Part III: Making the Decision

Alex
I never really thought about what was most important to me, and asking the question why was even more important than what. Brown had a great computer science program, but not a great architecture program (I thought I wanted both). I could take physics, applied math, and keep up my writing. I could play squash. It’s an urban school with a vibrant community. The fact that there are no course requirements means it caters to a special kind of person. It tells me that most people are there because they’re motivated. They have ideas about themselves. They have to make their own future. It’s very diverse.

Shellonda Anderson
I was choosing between Harvard and Brown: both were urban; the atmosphere at both seemed relaxed and laid-back. But Brown had separate revisit programs for black students. At Harvard, the students were all mixed up [racially]. The black students were student leaders, really reaching out to both black and white students. That helped me decide to go to Harvard.

Oliver
I may have had a better sense than others of what I wasn’t looking for, even though I wasn’t sure what I was looking for. Oberlin offered me a very nice merit scholarship. I’m required to major in either math or science. They just picked me out. Then I went to look at it to make sure I didn’t hate it. I loved it: I went to classes, met great people. I liked it better than other schools I got into and certainly as much as the schools where I was wait-listed.

Erin
It’s hard to be at Milton and stay out of ‘bumper-sticker land.’ It would be hard to go to a college people aren’t talking about. Milton has given me so much, but especially the ability to pick myself back up, to be realistic, to have confidence and to have resilience. That will help me in the future, because admission to many things at the next level beyond college becomes even more arbitrary.


Final Words

Henry
Yes, I’m a different person, but not because of the college process. Rather, it was a product of the rest of my life, more like the natural trajectory of maturity and growth. I’m much more willing to commit myself to ‘extra’ things now—like acting. I finally tried it and it worked out well. I’d like a ‘gap year’ next year [a year between high school and the beginning of college]. I want to take a course in mediation and courses in martial arts. I’d like to get a job and make some money so that I could go abroad and travel to several Spanish-speaking countries before I start college.

Seohyung
I learned about myself, what kind of people I’m crazy about, and what kind of things I can do without. I learned the kind of things I envision myself doing, and how to manage myself.
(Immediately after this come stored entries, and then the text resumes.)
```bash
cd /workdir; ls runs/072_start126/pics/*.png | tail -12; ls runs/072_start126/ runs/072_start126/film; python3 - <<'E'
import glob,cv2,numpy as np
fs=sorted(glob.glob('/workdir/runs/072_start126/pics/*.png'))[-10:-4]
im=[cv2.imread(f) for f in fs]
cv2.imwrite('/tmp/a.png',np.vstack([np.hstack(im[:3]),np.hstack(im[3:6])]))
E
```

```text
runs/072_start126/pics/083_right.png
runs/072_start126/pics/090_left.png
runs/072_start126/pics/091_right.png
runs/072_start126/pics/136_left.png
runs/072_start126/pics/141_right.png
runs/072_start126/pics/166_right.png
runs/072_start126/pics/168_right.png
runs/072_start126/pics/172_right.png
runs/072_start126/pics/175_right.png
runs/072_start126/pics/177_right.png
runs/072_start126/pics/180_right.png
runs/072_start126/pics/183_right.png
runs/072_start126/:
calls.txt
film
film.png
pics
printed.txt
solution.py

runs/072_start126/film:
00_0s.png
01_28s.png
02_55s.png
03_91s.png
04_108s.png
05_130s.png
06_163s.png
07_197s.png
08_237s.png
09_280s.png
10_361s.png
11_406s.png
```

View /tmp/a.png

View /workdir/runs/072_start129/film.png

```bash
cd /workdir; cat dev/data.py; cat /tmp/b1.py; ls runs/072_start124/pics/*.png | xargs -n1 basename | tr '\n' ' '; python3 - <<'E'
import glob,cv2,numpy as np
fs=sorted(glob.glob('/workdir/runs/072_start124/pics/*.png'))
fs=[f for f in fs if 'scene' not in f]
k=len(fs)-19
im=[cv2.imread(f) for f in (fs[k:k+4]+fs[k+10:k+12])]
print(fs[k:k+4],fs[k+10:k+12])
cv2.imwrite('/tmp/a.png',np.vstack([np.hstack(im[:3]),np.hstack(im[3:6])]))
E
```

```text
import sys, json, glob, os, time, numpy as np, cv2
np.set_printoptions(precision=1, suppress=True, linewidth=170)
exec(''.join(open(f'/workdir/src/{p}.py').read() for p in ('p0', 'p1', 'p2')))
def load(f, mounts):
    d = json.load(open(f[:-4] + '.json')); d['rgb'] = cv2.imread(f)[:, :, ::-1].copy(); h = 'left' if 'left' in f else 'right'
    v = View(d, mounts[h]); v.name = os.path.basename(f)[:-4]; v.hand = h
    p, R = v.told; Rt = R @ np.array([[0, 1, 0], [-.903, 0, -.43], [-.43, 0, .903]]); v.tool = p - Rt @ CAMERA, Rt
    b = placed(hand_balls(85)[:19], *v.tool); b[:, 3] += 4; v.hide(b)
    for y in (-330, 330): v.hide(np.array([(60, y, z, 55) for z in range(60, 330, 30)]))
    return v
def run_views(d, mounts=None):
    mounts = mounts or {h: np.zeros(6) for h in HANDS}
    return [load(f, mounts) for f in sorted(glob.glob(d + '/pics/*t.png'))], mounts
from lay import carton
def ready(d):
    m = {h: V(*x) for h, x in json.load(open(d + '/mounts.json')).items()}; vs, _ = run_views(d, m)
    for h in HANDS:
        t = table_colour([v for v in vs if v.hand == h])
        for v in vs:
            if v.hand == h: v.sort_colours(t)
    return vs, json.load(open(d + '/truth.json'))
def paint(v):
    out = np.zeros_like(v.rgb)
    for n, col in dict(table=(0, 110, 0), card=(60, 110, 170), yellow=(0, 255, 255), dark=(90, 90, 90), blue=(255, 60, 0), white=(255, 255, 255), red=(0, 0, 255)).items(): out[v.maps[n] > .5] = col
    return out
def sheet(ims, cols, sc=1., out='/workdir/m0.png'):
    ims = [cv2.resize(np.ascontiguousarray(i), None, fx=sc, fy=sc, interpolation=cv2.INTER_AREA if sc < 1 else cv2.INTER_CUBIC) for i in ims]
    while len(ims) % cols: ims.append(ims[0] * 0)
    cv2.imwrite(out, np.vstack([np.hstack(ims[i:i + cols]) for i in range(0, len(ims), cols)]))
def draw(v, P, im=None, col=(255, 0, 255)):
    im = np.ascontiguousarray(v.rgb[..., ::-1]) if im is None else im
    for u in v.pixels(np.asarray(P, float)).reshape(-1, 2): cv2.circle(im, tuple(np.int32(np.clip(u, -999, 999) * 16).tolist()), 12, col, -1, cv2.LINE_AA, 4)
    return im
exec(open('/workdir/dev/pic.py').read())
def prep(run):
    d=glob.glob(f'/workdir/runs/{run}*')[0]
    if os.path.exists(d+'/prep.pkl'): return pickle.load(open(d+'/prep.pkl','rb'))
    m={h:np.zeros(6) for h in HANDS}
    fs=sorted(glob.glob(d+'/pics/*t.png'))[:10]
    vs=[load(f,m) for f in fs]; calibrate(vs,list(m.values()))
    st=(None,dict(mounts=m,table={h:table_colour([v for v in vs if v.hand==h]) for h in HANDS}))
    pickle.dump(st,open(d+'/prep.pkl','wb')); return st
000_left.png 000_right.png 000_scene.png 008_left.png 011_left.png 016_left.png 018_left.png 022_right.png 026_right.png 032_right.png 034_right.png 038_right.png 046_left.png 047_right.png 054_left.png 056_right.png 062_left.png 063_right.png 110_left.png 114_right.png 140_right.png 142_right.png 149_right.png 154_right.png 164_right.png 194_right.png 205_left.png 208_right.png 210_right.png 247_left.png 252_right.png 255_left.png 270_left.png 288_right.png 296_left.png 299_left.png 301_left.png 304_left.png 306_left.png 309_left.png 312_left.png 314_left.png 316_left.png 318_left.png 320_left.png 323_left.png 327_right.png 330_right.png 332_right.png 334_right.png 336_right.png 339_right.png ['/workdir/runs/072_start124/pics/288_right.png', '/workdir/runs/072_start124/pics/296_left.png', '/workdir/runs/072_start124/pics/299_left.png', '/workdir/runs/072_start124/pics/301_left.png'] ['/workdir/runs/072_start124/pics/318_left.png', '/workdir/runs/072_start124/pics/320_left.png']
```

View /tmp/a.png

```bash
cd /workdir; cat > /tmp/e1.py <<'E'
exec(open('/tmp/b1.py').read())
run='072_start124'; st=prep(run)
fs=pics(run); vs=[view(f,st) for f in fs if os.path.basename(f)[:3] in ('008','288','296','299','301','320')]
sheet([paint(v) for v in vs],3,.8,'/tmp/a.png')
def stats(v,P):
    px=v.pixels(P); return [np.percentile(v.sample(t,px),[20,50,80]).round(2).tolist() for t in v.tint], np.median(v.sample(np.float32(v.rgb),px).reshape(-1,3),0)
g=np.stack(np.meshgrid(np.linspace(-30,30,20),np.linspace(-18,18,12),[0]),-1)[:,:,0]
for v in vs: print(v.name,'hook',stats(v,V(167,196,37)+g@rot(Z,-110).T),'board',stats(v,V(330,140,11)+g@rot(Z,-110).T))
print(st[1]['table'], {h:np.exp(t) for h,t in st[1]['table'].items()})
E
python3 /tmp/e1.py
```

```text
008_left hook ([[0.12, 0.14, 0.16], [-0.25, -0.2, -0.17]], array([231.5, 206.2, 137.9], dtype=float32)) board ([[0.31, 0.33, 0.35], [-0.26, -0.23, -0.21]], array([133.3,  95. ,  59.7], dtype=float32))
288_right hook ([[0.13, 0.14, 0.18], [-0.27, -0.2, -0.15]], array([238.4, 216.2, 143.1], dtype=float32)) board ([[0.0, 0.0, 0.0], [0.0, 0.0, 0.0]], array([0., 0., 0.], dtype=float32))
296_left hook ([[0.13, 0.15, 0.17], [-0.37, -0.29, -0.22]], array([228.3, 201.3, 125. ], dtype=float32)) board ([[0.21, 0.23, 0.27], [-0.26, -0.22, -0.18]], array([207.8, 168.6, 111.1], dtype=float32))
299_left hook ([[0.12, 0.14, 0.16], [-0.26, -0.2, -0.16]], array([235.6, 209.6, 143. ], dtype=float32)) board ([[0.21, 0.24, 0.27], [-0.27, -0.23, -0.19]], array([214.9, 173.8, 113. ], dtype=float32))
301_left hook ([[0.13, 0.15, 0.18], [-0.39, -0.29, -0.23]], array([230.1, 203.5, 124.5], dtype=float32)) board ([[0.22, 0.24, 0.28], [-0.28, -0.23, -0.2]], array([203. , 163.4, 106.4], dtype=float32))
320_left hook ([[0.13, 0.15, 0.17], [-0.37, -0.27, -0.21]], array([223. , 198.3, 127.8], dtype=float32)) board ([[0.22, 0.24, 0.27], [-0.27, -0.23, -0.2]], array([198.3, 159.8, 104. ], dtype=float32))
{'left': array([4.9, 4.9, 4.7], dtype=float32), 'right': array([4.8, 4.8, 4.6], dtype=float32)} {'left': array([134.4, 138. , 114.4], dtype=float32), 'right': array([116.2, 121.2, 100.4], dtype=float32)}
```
Choosing a college doesn’t define you. It makes no sense to say this or that is the best. There are no real means of comparison. I talked with people at these amazing colleges, and some of them were unhappy.

A choice doesn’t guarantee anything. I have to make my own mark.

The person I am just doesn’t stop here. I have to ask myself, if I didn’t have money, or my reputation, or my college, who would I be?

Sasha
Doing the essay was a learning experience: it made you look both forward and back. You talk about yourself, what’s important, what you want for your future. Senior year forces you to become reflective. The next four years seem daunting; the decision about where to go seems like such a big one when you’re 18. Then, the minute you actually make the decision, you’re in hindsight mode, looking back at why and how some things happened. I’m very optimistic about next year; there’s no reason not to look forward to college.

Stresses, disappointments, realizations and triumphs seem routine for Class I students. Either because of, or despite, the way they tackle their final courses and getting into college, most do develop insight and resilience that will serve them well. All of them credit the college counselors with knowing them well, and insisting that they be true to themselves. Shellonda probably spoke for most students when acknowledging the rite of passage: “It’s hard for seniors to be the same at the end of the year as they were at the beginning. You gain so much knowledge over that year. Your courses change your point of view and your perspective. You speak more with your teachers, your coaches and your dorm faculty as adults and friends. I feel much less like a child. I am optimistic; I am very excited about next year.”